“How scary is it, exactly?” asked Sadie.
“Not very,” I said. “It’s mainly for little kids, so it can’t be too scary.”
“But what about Jed?” she asked about her almost-three-year-old brother. “He does NOT like the dark.”
“He’ll be okay, because he’ll be with me and Daddy and you and Josie and Adelaide. It’ll be fun.”
“Well, okay, if you say so… but I don’t know about this.”
We were on our way to our first ever Haunted Hayride experience, and I think maybe 9-year-old Sadie (who is not overly fond of anything that’s weird or creepy) may have been inquiring about the scariness factor as much for her own sake as for her little brother’s.
Dressed in “doubles” (it snowed – in October! – the day before), all the kids waddled out to the car in 2 shirts, 2 pairs of pants, 2 pairs of socks, 2 hats, coats, gloves, snow boots and scarves.
“I can’t put my arms down!” quipped Sadie. “Look, I’m Ralphie’s little brother.”
“MOM, it’s not that cold! I am burning up! I will die if I have to wear all of this!” moaned Josie (whose overly-dramatic 8-year-old tendencies have been driving me crazy this week.) “Are you SERIOUS? Two hats. Two HATS? I only have one head!”
“Just put them on and get in the car. Last year, everyone was sick the whole month of October and I do NOT want anyone to end up in the hospital with pneumonia again. Ever!”

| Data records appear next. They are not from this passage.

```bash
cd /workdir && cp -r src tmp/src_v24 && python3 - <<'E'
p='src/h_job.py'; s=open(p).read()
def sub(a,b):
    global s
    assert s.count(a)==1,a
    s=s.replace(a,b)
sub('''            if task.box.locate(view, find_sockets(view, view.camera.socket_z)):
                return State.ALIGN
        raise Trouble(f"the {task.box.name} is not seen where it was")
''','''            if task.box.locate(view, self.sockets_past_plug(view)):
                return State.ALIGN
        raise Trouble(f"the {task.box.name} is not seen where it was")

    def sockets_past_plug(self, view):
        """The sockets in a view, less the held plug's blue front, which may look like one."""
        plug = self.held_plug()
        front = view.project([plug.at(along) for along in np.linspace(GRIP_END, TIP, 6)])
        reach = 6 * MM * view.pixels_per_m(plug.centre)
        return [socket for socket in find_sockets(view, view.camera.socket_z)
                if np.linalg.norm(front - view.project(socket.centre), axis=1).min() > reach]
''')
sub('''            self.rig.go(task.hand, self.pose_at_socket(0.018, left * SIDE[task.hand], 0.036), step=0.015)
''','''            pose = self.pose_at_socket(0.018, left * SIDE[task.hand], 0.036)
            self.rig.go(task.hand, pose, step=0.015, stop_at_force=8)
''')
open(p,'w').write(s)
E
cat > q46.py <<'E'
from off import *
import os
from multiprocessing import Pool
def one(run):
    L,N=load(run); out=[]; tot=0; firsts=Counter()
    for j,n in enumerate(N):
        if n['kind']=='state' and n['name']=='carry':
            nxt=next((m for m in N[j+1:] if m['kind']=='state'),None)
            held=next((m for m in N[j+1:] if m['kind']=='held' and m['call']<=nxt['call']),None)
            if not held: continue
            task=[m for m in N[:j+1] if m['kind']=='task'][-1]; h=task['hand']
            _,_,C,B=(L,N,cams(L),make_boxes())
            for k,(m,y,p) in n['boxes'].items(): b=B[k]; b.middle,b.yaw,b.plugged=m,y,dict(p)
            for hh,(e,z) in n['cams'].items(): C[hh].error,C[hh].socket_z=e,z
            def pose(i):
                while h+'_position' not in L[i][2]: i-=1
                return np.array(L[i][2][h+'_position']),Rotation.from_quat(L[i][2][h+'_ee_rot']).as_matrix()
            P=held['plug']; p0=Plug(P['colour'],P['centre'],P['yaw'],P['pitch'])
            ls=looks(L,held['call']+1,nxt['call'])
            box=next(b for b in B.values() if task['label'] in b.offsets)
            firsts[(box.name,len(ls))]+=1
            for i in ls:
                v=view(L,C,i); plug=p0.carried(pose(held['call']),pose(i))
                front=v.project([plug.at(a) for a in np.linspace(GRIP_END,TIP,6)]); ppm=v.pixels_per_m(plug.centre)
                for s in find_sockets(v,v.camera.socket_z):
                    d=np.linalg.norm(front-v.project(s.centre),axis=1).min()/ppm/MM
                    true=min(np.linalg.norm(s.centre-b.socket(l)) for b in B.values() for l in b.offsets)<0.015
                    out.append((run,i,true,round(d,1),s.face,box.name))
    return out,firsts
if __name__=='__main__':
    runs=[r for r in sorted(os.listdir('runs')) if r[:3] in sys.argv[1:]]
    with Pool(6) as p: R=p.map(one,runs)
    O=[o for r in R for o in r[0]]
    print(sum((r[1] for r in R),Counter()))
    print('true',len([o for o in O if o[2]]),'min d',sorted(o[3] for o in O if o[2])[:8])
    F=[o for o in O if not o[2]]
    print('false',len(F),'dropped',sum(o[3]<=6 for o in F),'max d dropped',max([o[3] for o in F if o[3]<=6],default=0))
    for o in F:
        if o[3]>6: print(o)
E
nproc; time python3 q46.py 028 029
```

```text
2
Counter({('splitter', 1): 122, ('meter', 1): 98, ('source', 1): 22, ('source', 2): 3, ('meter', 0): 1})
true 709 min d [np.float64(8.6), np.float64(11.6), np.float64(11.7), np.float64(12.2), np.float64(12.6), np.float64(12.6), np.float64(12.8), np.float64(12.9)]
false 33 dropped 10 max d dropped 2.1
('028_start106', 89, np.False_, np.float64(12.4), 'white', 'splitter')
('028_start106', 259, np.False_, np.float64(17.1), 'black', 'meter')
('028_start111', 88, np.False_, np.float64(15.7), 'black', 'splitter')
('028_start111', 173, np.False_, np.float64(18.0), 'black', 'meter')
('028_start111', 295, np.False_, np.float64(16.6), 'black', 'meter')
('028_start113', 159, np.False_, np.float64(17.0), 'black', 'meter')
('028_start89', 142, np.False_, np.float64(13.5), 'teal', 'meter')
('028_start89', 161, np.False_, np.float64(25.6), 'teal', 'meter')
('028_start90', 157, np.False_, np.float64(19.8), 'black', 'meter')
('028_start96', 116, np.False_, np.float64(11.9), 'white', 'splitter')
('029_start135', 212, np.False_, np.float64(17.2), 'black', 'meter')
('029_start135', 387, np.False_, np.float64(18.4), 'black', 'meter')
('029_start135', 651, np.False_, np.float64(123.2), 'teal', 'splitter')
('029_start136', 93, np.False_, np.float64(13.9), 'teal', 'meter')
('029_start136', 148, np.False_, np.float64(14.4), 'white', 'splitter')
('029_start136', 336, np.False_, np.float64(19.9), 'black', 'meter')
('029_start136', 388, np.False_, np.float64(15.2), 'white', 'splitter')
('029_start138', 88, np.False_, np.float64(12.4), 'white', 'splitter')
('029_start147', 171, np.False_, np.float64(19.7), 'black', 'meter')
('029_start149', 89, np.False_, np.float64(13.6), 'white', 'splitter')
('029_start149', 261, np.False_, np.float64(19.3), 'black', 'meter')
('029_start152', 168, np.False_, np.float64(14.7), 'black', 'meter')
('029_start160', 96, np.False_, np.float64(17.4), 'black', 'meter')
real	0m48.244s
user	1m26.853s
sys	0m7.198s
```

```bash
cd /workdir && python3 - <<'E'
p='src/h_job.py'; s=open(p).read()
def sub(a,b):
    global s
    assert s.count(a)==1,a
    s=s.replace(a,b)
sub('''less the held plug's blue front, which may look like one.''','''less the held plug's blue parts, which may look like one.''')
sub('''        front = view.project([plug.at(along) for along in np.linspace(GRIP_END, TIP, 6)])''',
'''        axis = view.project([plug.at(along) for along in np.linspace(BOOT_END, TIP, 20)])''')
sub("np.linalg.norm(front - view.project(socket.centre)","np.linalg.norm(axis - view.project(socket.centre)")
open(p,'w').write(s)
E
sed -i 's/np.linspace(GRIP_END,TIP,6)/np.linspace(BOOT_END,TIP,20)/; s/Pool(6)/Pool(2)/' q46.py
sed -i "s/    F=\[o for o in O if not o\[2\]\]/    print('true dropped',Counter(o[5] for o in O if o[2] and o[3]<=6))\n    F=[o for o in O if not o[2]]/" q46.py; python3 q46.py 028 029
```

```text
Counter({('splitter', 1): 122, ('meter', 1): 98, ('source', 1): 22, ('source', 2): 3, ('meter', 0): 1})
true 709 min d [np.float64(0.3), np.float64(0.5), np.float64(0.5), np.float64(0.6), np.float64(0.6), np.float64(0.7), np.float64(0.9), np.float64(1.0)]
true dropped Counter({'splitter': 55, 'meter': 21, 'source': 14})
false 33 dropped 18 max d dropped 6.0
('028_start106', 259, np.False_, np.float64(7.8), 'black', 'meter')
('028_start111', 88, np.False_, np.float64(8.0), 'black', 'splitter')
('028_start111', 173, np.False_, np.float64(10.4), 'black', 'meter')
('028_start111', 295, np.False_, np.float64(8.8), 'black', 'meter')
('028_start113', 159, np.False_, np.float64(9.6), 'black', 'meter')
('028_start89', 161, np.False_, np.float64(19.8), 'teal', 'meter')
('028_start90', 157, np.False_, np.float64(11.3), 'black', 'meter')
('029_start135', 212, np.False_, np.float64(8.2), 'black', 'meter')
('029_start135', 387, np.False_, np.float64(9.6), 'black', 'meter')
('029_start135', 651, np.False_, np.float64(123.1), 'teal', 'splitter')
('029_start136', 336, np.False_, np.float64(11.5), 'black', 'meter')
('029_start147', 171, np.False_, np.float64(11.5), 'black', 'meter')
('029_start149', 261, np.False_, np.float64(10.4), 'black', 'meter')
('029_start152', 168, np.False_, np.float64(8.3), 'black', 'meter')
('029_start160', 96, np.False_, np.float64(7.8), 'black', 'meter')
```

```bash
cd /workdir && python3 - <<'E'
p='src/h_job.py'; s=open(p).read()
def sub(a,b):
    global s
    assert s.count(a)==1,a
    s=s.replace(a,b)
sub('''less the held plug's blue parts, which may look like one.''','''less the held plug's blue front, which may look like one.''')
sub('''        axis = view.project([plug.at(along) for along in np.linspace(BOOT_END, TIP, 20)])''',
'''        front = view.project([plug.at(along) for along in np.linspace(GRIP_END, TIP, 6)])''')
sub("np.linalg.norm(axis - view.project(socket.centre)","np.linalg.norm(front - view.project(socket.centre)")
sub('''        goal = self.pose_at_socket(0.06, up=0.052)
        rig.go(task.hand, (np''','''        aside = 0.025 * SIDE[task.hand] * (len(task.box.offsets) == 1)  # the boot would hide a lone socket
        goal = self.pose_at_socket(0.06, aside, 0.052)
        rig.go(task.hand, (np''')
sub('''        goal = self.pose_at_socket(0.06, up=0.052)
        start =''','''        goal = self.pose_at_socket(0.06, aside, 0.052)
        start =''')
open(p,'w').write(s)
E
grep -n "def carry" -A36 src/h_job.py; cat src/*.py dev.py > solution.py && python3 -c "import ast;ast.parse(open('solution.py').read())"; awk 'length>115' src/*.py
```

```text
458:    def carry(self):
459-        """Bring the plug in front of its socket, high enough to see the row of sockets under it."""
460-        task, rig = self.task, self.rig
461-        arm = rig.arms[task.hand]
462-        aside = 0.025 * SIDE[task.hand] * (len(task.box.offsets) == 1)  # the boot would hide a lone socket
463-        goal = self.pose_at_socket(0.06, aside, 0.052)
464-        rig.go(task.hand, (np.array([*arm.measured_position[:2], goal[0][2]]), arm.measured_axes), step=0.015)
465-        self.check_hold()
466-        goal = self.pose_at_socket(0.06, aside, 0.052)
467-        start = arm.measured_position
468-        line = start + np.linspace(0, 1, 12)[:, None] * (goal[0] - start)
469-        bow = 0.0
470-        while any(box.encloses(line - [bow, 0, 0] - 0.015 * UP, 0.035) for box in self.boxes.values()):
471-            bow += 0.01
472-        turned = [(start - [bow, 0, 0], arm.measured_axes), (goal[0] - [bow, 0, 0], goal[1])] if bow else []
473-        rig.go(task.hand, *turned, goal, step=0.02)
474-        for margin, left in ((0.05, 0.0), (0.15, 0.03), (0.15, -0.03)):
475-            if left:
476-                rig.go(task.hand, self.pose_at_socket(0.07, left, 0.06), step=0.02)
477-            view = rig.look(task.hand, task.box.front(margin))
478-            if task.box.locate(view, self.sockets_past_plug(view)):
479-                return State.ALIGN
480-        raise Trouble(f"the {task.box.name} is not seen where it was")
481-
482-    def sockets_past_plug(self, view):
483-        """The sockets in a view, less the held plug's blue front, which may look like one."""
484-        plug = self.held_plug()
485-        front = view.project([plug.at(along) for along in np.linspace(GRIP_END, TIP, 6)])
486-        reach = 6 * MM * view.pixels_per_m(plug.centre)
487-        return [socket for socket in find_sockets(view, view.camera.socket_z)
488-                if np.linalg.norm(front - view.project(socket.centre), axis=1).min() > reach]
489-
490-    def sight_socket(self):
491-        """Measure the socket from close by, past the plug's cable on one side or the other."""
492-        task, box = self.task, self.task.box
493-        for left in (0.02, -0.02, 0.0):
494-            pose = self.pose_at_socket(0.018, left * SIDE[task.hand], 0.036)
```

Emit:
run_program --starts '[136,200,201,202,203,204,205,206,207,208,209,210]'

After stuffing everyone in to their respective seat-belts, we finally made it to the hayride. We parked (along with a hundred other cars) amidst the dirt-covered snow hills from that morning’s plowing. “That dirty snow looks like Oreo crumbs!” said Adelaide. Then we picked our way through the crowded parking lot and wound ourselves through the muddy cattle-chute maze to take our place in the 7:30pm line. It was pretty cold as we stood there listening to Monster Mash (over and over) – but at least it wasn’t raining!
Jedidiah was excited to see that our wagon was being pulled by a big farm tractor. He does “love him a big ol’ tractor!” We loaded up – all six of us squished onto a wooden bench with Jed on one end and Sadie on the other. The ride itself was fun and it ended up being just the right mix of spooky and funny. Sadie especially enjoyed the corny jokes along the way: why didn’t the skeleton cross the road? Because it didn’t have any guts!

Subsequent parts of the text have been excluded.